How do you solve a problem like Daimler? The German luxury carmaker stalled on electric cars; fell prey to most every vehicle scandal going (deploying diesel emissions cheat devices and Takata’s exploding airbags); and was obliged to unstitch a disastrous merger. Newbie chief executive Ola Kallenius has already presided over four profit warnings since taking the reins in May and — as of Tuesday — a stonking 60 per cent-plus fall in profits and a shrunken dividend. That is a low base from which to rise.
Mr Kallenius’s answer is to scythe overheads. He aims to shave €1.4bn off the payroll by 2020, a move that will cost the group €2bn over the next two years. It will also cut materials expenses and streamline the product line-up. Capital expenditure as well as research and development budgets will get a trim. Management seeks a “significant” increase on last year’s €1.4bn of free cash flow. That is needed. Covering the €2.4bn dividend forecast implied by S&P Capital data will not be easy. Indeed, Daimler on its own numbers has not covered its payout in recent years. There may well be more regulatory and legal bills coming. Daimler had €5.5bn of these last year alone.
The group also anticipates small decreases in sales this year. No surprise there. China, the world’s biggest car market, was already falling off a cliff even before the coronavirus shuttered production at factories and part makers. Vehicle sales fell 8.2 per cent to 25.8m vehicles in 2019. Last year Daimler sold more Mercedes-Benz in greater China — nearly 700,000 — than in its two next-biggest markets, Germany and the US, combined.

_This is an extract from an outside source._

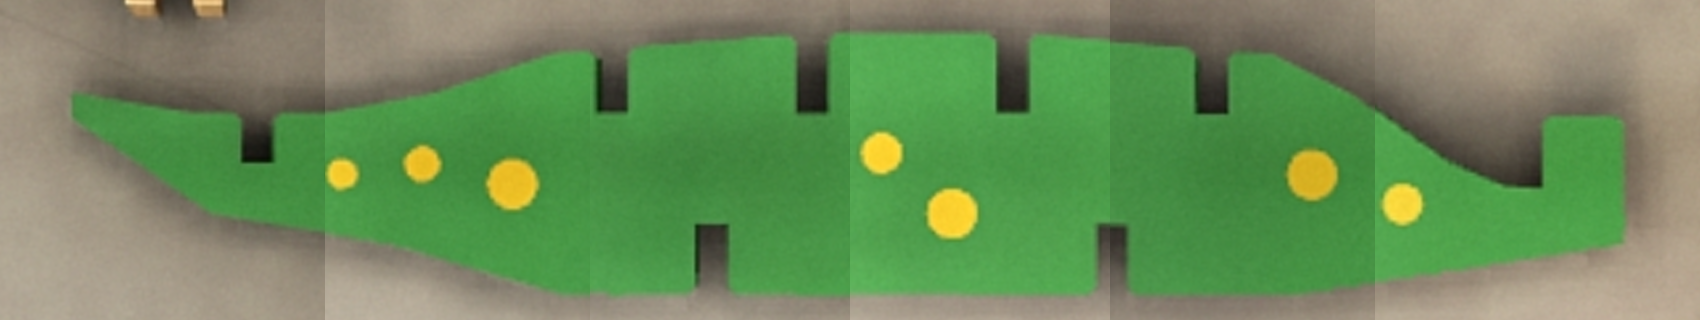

Daimler’s problem, as with certain European banks, is that it has company-specific woes superimposed on industry-wide ones. Resolving all its issues is as tough as tackling the frolicsome, singing nun from The Sound of Music. Daimler will bring back Dieter Zetsche, Mr Kallenius’s handlebar-moustached and highly paid predecessor, as chairman of the supervisory board next year. This man, who presided over many of Daimler’s stumbles, will not be welcomed by investors.